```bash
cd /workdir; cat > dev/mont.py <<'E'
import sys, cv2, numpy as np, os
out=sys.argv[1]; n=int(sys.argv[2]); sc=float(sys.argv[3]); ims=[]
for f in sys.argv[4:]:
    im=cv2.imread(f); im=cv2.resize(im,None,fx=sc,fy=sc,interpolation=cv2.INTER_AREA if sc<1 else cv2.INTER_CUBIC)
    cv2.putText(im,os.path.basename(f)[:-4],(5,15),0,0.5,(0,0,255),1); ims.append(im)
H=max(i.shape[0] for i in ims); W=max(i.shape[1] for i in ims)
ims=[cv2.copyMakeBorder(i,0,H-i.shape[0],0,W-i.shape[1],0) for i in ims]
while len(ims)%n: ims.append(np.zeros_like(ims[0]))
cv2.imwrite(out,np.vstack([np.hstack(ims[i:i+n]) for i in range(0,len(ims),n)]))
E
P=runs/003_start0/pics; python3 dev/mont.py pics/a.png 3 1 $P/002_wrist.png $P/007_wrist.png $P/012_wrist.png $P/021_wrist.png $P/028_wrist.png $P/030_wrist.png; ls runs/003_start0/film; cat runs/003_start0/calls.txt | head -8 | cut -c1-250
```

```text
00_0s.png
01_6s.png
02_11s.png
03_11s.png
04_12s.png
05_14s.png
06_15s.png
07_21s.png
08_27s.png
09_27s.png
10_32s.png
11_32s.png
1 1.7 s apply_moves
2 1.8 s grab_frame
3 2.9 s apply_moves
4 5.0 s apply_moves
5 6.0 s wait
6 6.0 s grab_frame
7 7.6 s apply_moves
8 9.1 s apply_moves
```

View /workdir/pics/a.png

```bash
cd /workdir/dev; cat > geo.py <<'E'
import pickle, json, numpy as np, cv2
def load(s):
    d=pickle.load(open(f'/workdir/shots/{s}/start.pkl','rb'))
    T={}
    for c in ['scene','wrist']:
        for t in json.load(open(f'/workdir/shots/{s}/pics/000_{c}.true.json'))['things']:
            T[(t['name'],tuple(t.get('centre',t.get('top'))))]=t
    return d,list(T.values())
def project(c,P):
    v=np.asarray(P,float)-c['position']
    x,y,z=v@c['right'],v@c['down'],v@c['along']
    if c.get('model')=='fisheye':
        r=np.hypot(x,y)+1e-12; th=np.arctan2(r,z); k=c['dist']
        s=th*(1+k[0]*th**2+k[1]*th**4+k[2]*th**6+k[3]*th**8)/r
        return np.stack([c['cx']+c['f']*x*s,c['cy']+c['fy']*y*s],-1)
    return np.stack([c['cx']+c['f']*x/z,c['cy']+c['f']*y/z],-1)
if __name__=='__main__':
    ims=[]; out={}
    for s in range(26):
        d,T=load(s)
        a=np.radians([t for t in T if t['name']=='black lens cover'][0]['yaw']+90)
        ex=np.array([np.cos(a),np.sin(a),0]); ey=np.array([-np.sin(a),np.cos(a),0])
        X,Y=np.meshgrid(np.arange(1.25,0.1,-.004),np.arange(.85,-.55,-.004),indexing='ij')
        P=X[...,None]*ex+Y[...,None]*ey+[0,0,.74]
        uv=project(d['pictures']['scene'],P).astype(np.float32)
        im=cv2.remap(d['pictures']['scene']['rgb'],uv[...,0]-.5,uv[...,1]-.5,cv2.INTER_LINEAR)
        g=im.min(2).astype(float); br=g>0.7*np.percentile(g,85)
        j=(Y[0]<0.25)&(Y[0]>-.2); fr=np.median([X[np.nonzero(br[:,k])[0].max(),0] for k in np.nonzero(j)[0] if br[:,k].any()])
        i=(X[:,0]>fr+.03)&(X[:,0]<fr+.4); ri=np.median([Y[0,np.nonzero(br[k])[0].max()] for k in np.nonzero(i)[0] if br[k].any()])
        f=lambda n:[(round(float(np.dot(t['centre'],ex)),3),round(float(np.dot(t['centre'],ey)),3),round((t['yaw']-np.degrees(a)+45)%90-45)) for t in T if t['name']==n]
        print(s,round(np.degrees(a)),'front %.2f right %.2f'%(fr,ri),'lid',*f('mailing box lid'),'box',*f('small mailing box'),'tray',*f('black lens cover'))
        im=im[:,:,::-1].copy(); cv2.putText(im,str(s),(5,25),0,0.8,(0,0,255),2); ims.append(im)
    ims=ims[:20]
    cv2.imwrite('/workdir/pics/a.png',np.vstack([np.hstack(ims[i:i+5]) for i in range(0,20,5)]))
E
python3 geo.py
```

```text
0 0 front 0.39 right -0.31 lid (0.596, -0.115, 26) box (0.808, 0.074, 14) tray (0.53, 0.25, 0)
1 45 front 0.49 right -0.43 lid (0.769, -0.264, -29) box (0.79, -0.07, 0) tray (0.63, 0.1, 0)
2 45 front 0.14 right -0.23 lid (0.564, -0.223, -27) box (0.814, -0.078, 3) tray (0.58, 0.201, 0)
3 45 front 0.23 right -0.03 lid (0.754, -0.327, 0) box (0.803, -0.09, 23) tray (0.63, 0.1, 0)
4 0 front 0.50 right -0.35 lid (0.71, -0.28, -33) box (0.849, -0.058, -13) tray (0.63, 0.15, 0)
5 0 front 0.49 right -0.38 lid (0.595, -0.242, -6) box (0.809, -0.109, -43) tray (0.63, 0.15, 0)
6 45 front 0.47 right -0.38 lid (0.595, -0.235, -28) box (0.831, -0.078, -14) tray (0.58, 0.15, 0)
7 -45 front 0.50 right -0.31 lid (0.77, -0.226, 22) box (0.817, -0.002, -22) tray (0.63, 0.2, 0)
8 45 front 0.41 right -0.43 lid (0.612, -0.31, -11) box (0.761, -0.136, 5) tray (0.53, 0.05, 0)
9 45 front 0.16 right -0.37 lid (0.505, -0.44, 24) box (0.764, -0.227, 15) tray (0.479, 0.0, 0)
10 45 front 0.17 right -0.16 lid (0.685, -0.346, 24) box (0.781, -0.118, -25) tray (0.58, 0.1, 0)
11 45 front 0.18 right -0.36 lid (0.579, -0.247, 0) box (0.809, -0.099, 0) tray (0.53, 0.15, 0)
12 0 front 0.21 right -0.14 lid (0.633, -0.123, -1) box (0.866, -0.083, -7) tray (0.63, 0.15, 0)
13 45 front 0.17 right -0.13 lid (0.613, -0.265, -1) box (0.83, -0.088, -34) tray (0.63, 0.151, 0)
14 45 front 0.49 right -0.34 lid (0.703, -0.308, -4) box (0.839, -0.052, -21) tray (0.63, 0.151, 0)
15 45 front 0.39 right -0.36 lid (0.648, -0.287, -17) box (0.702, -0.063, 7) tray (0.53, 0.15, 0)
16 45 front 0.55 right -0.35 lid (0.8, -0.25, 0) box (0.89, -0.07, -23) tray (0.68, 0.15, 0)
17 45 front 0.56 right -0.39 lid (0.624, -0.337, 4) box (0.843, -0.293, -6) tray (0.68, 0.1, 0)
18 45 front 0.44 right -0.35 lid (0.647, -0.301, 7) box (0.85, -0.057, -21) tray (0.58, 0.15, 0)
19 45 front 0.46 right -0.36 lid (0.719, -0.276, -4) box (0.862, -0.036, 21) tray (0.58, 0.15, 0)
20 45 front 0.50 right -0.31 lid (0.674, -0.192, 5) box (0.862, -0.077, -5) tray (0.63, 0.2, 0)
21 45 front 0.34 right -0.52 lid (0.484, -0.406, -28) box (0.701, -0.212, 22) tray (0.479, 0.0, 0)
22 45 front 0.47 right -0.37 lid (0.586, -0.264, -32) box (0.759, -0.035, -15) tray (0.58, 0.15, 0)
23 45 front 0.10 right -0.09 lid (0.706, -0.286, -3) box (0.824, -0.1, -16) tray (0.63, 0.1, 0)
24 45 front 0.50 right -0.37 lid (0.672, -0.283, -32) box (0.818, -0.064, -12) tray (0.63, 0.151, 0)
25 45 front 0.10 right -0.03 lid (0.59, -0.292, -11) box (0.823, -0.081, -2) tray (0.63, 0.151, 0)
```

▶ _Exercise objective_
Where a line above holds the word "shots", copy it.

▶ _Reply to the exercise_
    d=pickle.load(open(f'/workdir/shots/{s}/start.pkl','rb'))
        for t in json.load(open(f'/workdir/shots/{s}/pics/000_{c}.true.json'))['things']:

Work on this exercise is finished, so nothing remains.